ONC, FTC commit to collaborate to strengthen health IT competition

The Office of the National Coordinator for Health IT and the Federal Trade Commission plan to work together to promote competition in the health IT marketplace, the two agencies have revealed.

In companion blog posts published Tuesday by the respective agencies, officials outline takeaways from a workshop held last spring by the FTC on competition and its impact on marketplace growth and interoperability.

"At the workshop, we heard plenty of reasons to be encouraged about the ways that competition is working to deliver interoperable systems and services," ONC Policy Office Director Jodi Daniel and policy analyst Karson Mahler said in a Health IT Buzz post. ONC, in a vision paper published in June, said it believes participation from multiple stakeholders--including patients, providers and vendors--will be necessary to achieve interoperability to the point of creating a "continuous learning" environment for care.

"Despite success, however," Daniel and Mahler continued, "a clear takeaway from the FTC workshop was that health IT markets are not functioning as efficiently as they could be."

For instance, they said, transparency for health IT products is lacking.

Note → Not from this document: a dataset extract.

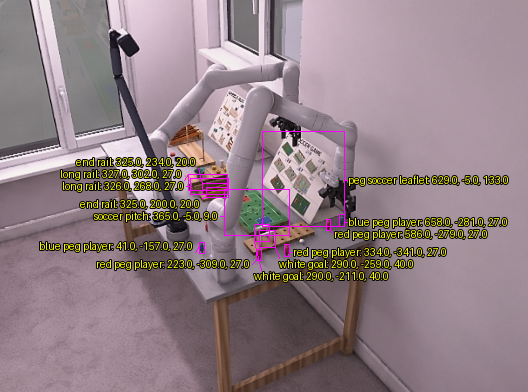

Additionally, while interoperability efforts are growing, a lack of "widely adopted industry standards" impedes more robust growth to parallel payment reform, they said.

In the FTC post, Tara Isa Koslov, deputy director of the office of Policy Planning at the agency; Markus Meier, assistant director of the healthcare division of FTC's Bureau of Competition; and David Schmidt, assistant director of applied research and outreach with FTC, said they are working with ONC to identify possible competition issues.

"In return, we are benefiting from ONC's expertise and industry knowledge as we learn more about how health IT markets operate, which health IT features are desired by providers and patients, and what types of conduct may benefit or harm health IT competition and innovation," they said.

At a congressional hearing in July, members of the House Committee on Oversight and Government Reform questioned the health data and cybersecurity authority of the FTC. Similarly, federal legislators have questioned the regulatory authority of ONC.